Мне известно о мужчинах, которые рисуют женщин или ваяют их в обнаженном виде из мрамора, но я никогда не слыхала, чтобы кто‑нибудь изображал женщину на обоях. И не могу понять, что это: романтика или одержимость.
– Мадам Жюстина была его музой, вот в чем все дело, – бормочет тетушка Бертэ, точно угадав мои мысли. – И это хорошо, ведь по крайней мере у Жозефа осталось хоть что‑то.
– По-моему, вы сказали, что все обои были сорваны… – начинаю я. – Тетушка, вы подразумеваете, что обои были уничтожены во всех комнатах, кроме…
– Кроме башни, – отвечает она, медленно кивая. – Ведь этой комнатой, в сущности, никогда подолгу не пользовались, и в то время никто не озаботился ее переделать. Все, что осталось от обоев с изображениями мадам Жюстины, находится именно там.
– Все, что осталось?.. – переспрашиваю я. – А их не могут изготовить снова?
– О нет, – отвечает тетушка. – Печатные формы тоже были уничтожены. По приказу мсье. К тому лету, когда Жозеф вернулся из школы, от его матери почти ничего не осталось.
– Как жутко… Вся ее жизнь там, на обоях, – произносит Лара, ее голос разносится вокруг и отдается эхом. – Бедный Жозеф! У него даже не было возможности попрощаться.
– С тобой все в порядке, София? – осведомляется тетушка Бертэ. – Ты прямо побелела.
– Мне… – лепечу я, на ходу подбирая слова. – Простите, тетушка, но мне нехорошо. Вы не будете возражать, если я вернусь домой?
Башня
Софи
Я делаю несколько шагов по коридору и в нерешительности замедляю шаг, ощущая тяжесть массивных стен замка, вздымающихся надо мной. Я понятия не имею, куда идти и даже как подняться на следующий этаж, не говоря уже о том, чтобы добраться до башни.
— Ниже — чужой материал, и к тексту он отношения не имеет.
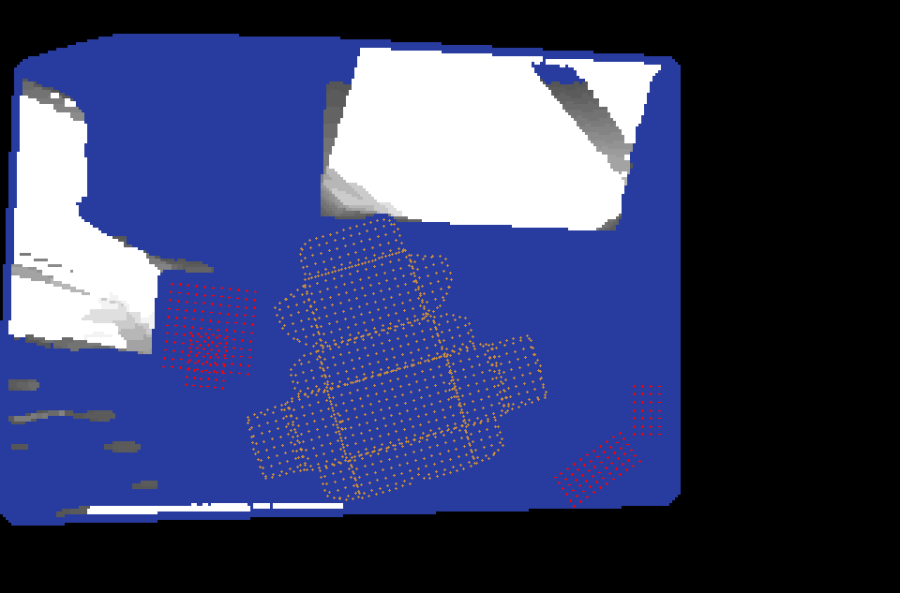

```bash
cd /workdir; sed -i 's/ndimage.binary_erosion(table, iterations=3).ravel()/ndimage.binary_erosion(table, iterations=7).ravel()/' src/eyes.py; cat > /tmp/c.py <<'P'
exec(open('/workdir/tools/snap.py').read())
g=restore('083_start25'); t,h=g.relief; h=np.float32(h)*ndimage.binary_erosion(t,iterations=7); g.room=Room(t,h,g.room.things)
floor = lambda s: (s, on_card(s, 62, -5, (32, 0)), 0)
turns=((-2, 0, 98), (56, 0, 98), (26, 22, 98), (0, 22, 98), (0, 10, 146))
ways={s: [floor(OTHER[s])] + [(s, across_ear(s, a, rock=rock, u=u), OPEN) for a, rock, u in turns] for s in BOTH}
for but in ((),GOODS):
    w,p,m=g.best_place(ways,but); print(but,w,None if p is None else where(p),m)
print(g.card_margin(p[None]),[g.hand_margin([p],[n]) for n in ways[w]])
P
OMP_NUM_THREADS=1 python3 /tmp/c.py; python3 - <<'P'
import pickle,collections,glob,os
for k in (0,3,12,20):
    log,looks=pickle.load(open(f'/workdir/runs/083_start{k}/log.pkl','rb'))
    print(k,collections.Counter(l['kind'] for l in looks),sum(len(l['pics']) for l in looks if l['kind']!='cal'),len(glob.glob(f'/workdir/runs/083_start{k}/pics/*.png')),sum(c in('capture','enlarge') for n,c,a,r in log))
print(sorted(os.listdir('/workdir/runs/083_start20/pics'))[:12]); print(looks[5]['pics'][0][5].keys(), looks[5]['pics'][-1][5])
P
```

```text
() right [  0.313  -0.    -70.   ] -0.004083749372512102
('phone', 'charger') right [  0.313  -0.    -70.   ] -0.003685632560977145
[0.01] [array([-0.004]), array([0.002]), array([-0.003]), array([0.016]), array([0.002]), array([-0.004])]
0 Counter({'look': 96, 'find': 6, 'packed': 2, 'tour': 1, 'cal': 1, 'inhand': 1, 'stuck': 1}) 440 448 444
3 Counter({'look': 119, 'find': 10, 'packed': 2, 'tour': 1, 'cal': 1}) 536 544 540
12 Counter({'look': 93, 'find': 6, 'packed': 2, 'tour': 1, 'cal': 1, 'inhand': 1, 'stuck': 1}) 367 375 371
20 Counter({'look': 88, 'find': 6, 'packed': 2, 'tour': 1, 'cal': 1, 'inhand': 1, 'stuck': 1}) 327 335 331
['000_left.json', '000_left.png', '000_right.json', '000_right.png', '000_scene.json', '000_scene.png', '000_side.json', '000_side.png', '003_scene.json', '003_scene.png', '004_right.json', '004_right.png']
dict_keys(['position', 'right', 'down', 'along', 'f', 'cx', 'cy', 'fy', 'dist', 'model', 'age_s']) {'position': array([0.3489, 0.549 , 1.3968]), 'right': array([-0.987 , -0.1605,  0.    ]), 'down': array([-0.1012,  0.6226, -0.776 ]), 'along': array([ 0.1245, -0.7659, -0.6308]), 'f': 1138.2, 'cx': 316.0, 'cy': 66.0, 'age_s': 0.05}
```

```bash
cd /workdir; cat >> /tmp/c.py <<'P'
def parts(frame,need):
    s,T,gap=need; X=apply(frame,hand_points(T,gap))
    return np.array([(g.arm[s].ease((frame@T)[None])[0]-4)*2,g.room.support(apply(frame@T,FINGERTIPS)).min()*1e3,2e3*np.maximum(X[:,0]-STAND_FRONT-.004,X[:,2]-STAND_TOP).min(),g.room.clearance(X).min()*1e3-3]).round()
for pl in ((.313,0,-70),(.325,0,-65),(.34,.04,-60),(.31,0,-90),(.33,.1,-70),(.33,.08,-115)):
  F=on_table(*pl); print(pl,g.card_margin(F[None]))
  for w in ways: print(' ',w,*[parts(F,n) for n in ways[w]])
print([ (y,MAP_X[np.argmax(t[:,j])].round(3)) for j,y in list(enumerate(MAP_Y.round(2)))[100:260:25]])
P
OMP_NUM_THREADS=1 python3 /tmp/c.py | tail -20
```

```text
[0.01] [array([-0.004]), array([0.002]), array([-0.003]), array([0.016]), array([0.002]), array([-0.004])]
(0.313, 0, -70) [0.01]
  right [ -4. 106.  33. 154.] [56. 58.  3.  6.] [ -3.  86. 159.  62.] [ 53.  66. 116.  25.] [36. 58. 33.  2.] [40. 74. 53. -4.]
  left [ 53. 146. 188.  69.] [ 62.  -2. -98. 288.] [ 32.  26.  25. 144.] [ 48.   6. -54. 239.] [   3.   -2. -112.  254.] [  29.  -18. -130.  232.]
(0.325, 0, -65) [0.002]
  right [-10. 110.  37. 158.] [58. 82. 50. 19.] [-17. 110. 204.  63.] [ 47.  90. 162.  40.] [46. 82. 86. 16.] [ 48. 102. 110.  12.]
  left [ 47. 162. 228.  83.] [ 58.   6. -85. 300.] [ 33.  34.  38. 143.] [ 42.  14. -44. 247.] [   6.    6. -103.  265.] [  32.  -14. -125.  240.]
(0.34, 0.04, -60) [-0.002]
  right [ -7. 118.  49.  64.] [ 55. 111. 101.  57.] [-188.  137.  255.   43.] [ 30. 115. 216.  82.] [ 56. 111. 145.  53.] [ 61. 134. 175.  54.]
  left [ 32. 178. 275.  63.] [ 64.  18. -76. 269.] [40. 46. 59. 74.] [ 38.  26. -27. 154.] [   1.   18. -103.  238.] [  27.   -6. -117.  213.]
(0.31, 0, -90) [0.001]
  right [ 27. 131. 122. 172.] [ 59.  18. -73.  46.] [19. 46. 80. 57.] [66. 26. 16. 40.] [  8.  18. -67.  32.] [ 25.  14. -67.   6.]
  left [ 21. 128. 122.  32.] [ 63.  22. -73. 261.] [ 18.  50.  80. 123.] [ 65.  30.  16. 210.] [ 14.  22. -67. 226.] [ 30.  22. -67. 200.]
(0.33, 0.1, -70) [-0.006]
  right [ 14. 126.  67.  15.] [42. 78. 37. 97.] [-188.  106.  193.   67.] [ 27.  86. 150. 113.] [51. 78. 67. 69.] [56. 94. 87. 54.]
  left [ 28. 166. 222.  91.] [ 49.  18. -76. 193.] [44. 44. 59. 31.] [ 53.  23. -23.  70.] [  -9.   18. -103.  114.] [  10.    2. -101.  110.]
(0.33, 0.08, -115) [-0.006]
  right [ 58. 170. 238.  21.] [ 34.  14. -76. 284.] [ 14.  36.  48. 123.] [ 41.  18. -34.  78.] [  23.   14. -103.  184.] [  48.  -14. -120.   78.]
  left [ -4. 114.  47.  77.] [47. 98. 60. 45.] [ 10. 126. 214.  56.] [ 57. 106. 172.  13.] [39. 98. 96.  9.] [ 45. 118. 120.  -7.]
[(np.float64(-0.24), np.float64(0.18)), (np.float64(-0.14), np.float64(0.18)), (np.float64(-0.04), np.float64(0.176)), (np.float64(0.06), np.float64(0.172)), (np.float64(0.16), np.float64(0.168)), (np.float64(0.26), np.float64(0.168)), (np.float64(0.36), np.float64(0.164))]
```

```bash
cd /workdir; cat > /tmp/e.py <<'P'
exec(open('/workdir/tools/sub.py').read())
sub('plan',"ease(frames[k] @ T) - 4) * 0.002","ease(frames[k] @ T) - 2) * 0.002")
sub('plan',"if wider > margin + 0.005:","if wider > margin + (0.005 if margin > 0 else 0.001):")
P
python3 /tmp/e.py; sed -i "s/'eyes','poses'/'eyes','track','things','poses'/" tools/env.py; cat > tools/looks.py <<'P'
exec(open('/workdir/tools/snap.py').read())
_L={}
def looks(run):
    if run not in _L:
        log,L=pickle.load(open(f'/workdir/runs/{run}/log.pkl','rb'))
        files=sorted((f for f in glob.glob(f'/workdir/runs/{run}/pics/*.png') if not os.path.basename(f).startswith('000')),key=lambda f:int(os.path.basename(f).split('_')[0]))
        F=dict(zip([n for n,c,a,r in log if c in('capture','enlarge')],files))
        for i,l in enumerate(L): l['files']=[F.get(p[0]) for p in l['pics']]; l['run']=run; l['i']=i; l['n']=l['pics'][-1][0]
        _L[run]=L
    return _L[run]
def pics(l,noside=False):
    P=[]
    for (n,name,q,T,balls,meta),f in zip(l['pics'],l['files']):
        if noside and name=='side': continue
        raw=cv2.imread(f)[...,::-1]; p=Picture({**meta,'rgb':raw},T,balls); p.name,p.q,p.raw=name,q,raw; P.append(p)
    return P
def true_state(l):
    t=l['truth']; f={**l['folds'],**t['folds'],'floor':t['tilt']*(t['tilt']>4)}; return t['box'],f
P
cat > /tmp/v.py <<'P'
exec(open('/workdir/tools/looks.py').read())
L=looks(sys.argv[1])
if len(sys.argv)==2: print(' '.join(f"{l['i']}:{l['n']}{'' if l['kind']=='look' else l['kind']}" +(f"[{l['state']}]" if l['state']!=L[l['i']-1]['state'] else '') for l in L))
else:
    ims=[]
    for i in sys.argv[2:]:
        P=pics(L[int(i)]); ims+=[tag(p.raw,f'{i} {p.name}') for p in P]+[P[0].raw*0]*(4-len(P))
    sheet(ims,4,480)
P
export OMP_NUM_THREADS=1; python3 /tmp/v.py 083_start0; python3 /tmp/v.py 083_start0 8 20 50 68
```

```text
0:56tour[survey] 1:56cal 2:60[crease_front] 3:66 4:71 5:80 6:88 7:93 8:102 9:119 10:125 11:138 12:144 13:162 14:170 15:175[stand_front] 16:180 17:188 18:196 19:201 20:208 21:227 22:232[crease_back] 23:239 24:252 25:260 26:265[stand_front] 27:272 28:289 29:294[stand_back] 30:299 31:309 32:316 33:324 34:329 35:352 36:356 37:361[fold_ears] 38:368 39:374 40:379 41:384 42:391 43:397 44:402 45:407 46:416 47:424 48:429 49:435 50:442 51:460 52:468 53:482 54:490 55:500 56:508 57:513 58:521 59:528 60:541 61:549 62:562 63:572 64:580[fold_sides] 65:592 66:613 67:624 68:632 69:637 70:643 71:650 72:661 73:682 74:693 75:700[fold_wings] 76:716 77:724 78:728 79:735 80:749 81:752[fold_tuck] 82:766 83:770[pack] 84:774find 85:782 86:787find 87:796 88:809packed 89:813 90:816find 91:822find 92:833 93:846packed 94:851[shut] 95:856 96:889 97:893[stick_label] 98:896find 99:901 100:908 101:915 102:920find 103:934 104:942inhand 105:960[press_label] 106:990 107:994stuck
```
Я перевожу дух и с уверенностью, которой вовсе не испытываю, велю себе: «Это наверняка несложно, думай!» Я представляю себе замок снаружи. Если смотреть на фасад, башня будет находиться справа. Значит, все, что нужно, – пойти в ту часть здания и отыскать путь наверх.
Убедившись, что вокруг никого, я спешу к выходу тем же путем, которым мы сюда пришли, вспоминая, как выглядели подземные галереи, лестницы и коридоры, которые мы увидели впервые почти три недели назад. И выясняется, что я все запомнила верно, потому что, не дойдя до лестницы, ведущей к двери черного хода, я замечаю еще одну, убегающую наверх. В дальнем конце коридора звучат чьи‑то голоса, и на миг у меня возникает искушение отказаться от своей затеи, коль скоро я совсем близко от выхода. Но когда прислуга приближается, я бросаюсь вверх по недавно обтесанным простым каменным ступеням и через несколько секунд оказываюсь у какой‑то двери.
Хотя лестница, минуя эту дверь, ведет выше, я, не удержавшись, протягиваю пальцы к ручке, хотя бы для того, чтобы попытаться определить, в какой части замка я сейчас нахожусь и на сколько этажей мне еще предстоит подняться. Совсем чуточку приоткрыв дверь, я заглядываю внутрь.
И замираю в изумлении: моим глазам предстает необычайно просторная и роскошная зала, настолько контрастирующая с теми помещениями замка, которые я видела до сих пор, что у меня захватывает дух. По-видимому, это вестибюль – бесконечное, как огромная пещера, пространство, отделанное полированным мрамором, с поражающим воображение «шахматным» полом, составленным из квадратов черного и светлого дерева. С потолка свисают две громадные шарообразные люстры, заливающие залу ярким светом, подобно паре солнц, а навстречу им грациозно устремляется парадная лестница с затейливыми коваными перилами. У меня такое чувство, будто я из своего маленького, серого, будничного мирка непостижимым образом попала в огромный, ослепительный мир.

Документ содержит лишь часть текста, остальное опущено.